Хотя на последних вечерах в ЦДЛ и во МХАТе Дорониной читал он свои стихи «Россия еще не погибла, пока мы живы, друзья», в отношении ближайших перспектив настроен был весьма пессимистически.

– Помнишь, Володя, лет двадцать тому назад ты сказал мне, что после падения советской власти будет худо? Когда ты давал мне читать рукопись «Последняя ступень» и я не согласился и тобой по поводу немцев? Ты сказал, придет мировое правительство.

– А… Да.

– Похоже, что так и случилось. Чего же теперь ждать?

– А все по плану, Саша, милый, все по их плану. Разорвать на куски, половину людей прикончить… Хотя у них может и не получиться. Жизнь, Саша, милый, непредсказуема. Ближайшее будущее еще можно увидеть, а дальше… – покачал он головой, – не дано нам.

Последний наш разговор был случайным и телефонным. Помню его дословно. Он позвонил из больницы в старый корпус Переделкина 14 марта 1997 года, а я оказался в этот момент рядом с телефоном.

– Саша, милый, это ты?

– А ты где, Володя, в больнице?

– Да.

– Как дела? Как ты себя чувствуешь? – я не знал тогда, что у него рак в тяжелейшей стадии.

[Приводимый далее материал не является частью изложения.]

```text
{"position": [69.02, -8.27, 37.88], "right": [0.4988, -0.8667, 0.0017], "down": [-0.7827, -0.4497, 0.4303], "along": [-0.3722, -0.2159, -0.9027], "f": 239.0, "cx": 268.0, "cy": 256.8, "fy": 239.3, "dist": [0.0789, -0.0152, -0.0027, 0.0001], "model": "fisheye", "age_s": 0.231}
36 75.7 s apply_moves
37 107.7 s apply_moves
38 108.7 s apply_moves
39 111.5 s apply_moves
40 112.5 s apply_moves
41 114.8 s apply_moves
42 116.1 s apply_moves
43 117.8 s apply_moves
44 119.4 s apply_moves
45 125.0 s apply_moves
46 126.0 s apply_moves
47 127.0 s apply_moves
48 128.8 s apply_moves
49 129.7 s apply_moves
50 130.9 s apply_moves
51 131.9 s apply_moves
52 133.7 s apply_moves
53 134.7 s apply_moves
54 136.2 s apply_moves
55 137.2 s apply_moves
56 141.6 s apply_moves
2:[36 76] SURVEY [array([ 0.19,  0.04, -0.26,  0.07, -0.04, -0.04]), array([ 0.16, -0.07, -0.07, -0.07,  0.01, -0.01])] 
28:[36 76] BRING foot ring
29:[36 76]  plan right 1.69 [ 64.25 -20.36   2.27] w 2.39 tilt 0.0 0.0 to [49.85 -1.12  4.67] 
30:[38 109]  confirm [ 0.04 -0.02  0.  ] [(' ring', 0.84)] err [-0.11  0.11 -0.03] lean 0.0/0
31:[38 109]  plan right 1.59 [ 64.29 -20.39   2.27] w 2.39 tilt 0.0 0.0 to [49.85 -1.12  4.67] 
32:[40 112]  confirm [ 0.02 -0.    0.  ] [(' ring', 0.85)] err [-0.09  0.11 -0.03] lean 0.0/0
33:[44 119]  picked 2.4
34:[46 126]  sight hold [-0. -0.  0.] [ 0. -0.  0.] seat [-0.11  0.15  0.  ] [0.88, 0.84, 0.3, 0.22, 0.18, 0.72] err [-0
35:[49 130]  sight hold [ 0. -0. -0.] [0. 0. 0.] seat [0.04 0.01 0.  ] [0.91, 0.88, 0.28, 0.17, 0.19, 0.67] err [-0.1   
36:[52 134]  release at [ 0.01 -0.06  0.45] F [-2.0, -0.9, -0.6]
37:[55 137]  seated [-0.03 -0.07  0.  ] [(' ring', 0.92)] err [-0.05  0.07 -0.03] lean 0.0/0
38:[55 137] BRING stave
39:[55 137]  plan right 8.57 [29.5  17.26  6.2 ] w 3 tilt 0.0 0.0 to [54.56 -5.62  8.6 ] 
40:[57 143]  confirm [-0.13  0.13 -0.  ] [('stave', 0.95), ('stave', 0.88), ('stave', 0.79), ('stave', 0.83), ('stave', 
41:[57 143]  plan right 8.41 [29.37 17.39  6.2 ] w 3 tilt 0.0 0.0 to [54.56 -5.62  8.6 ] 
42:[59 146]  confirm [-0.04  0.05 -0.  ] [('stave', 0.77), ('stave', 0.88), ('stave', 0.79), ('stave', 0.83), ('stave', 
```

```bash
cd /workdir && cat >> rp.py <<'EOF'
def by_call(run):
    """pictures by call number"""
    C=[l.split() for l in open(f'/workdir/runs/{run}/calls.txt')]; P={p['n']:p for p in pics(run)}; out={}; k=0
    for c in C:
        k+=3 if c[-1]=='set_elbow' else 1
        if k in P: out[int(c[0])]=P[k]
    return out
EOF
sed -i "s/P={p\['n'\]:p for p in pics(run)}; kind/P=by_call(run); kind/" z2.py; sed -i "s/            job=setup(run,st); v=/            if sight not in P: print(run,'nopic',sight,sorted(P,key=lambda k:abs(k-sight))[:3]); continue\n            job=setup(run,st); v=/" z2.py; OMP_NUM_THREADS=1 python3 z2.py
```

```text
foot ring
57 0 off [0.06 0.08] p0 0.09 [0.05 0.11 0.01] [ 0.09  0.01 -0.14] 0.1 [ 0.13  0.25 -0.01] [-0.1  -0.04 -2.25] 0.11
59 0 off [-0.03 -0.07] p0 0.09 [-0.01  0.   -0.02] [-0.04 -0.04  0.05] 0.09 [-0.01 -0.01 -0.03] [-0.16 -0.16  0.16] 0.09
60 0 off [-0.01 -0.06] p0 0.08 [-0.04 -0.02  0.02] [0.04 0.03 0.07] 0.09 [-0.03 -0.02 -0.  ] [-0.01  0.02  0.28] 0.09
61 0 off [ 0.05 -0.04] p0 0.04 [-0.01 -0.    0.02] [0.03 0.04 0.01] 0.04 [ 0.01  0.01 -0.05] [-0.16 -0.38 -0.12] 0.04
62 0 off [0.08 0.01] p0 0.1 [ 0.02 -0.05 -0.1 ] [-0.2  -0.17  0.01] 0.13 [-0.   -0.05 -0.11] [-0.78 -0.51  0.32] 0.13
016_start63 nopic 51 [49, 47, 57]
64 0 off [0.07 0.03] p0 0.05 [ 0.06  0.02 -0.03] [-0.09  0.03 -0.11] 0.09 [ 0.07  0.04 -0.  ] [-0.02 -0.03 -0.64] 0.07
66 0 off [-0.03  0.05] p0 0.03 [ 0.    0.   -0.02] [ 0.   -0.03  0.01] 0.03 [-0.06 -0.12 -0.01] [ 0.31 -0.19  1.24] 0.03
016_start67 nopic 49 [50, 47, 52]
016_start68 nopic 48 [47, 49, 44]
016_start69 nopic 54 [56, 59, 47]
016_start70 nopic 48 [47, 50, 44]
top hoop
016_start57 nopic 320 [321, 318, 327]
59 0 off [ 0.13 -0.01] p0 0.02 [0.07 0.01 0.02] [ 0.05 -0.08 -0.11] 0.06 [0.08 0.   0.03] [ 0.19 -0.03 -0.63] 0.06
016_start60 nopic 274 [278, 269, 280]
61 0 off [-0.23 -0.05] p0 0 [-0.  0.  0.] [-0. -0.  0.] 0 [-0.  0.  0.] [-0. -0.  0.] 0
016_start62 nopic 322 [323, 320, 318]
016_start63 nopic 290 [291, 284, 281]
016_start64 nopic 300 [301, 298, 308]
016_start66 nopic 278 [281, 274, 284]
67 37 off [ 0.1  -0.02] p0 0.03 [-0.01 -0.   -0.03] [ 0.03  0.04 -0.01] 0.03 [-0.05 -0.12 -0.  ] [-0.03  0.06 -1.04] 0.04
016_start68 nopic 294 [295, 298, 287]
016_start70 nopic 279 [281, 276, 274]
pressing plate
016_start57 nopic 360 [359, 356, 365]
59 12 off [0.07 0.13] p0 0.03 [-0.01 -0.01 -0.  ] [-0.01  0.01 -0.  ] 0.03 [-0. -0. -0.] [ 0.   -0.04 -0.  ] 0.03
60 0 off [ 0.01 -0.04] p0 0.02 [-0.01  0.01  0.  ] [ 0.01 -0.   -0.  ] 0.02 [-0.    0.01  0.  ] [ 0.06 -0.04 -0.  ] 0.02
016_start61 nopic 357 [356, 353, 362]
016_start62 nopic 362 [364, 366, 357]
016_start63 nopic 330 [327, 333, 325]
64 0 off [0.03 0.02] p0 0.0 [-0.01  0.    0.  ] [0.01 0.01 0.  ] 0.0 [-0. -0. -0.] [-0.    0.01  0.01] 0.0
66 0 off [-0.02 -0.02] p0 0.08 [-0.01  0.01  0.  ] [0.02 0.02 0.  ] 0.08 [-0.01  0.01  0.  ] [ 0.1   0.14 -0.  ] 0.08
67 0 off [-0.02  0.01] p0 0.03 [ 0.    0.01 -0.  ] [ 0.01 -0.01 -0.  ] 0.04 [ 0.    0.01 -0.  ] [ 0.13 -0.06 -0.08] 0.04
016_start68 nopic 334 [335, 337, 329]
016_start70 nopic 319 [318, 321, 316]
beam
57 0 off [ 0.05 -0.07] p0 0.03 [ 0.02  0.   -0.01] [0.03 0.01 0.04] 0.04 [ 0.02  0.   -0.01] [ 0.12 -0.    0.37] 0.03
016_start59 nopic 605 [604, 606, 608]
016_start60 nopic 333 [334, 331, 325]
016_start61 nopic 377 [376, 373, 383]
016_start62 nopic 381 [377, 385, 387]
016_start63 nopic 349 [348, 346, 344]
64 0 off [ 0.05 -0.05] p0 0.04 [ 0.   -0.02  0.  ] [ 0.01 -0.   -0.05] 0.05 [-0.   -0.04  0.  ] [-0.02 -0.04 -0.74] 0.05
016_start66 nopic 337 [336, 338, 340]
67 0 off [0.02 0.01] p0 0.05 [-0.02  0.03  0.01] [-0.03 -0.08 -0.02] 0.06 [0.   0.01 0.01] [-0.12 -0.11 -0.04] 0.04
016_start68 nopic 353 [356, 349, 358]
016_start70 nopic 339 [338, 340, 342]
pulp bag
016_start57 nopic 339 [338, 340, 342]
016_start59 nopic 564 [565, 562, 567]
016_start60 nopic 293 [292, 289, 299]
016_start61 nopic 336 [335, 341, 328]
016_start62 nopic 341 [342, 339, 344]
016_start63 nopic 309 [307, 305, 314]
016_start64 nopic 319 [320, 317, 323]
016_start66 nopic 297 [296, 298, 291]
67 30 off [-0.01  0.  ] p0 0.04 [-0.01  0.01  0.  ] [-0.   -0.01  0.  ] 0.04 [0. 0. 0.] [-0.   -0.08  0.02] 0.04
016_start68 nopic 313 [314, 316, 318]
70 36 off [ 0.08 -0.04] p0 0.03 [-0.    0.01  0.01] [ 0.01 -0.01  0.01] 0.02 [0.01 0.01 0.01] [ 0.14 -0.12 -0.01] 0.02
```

– Ничего хорошего, Саша, милый, ничего хорошего. Вот хочу договориться с Лизой (медсестра дома творчества. – А.К.). Лежу здесь один час под капельницей, а что делать остальные двадцать три часа? Хочу домой. Она может ставить мне капельницу и дома.

– Сейчас, Володя, я ее найду.

– А Семена Шуртакова там нет?

– Нет, его здесь нет.

– Куда он девался? Дома его тоже нет. (Семен Иванович был в это время, кажется, в Малеевке, в другом нашем доме творчества. – А. К.)

– Можешь подождать, сейчас позову Лизу?

– Давай.

С медсестрой Лизой он договорился, она согласилась ставить ему капельницу и передала трубку мне.

– Ты когда думаешь приехать в Переделкино? – спросил я.

– Вот договариваюсь.

– Я тогда к тебе загляну.

– Да, Саша, милый, приходи. Хочу домой, – и он повесил трубку. Эту фразу – «хочу домой» он, как я узнал потом, говорил и Розе, и дочерям, и бывшим с ним в последние его дни друзьям. И вот теперь он дома.

Через двадцать дней он умер. А я подождал, подождал его в Переделкине, путевка кончилась – и уехал. Хоть я и не знал, что он в таком тяжелом состоянии, прощения мне нет. Надо было знать.

Когда был в последний раз у Розы Лаврентьевны, она рассказывала, как перед отъездом в больницу стоял он подолгу перед своими большими храмовыми иконами, стоял молча, прощаясь. Я старался это понять. Уходила жизнь, и с ней все, что любил, становилось ненужным, уходило куда-то вместе с ним, вместе с его жизнью. В последние годы лупила она по нему нещадно. Владимир Алексеевич очень переживал ограбление дома в Алепине. Украдены ведь не только иконы, утащили и старинные церковные книги, которые он собирал с такой любовью. Ему так стало обидно, что он в последние годы перестал туда ездить. Заработанные им за всю жизнь деньги враз пропали в сберкассе государства, обесценились более чем в тысячу раз, и жить стало не на что. Перед последним отъездом в больницу он позвал жену и дочерей и сказал, что, коли будет совсем трудно, он разрешает продать три иконы. Показал какие. Но Роза Лаврентьевна сказала мне, что ничего из дома не уйдет, ничего она не собирается продавать. Хотя жить в их доме-музее очень тяжело, уже несколько раз пытались квартиру ограбить, выжигали замок, снимали дверь с петель. Пришлось еще при Владимире Алексеевиче устанавливать на двери и окнах решетки, видеодомофон. Когда входишь в его кабинет, понимаешь, что это не просто квартира писателя, это драгоценное собрание предметов русской культуры прошедших веков. Не стану перечислять эту богатейшую коллекцию, вряд ли такой перечень поможет Розе Лаврентьевне сохранить ее. Что с ней будет – трудно себе представить. Наши власти не пойдут на создание музея Солоухина. Это дом Пастернака превращен в музей, едут и едут автобусы, куда везут экскурсантов, чтобы посмотреть на калоши поэта и на его старое пальто. Везут и везут туда одурманенных русских людей. А русскому писателю, великому русскому писателю (я настаиваю на этом слове) нерусское правительство памятник не поставит и музей его имени не создаст.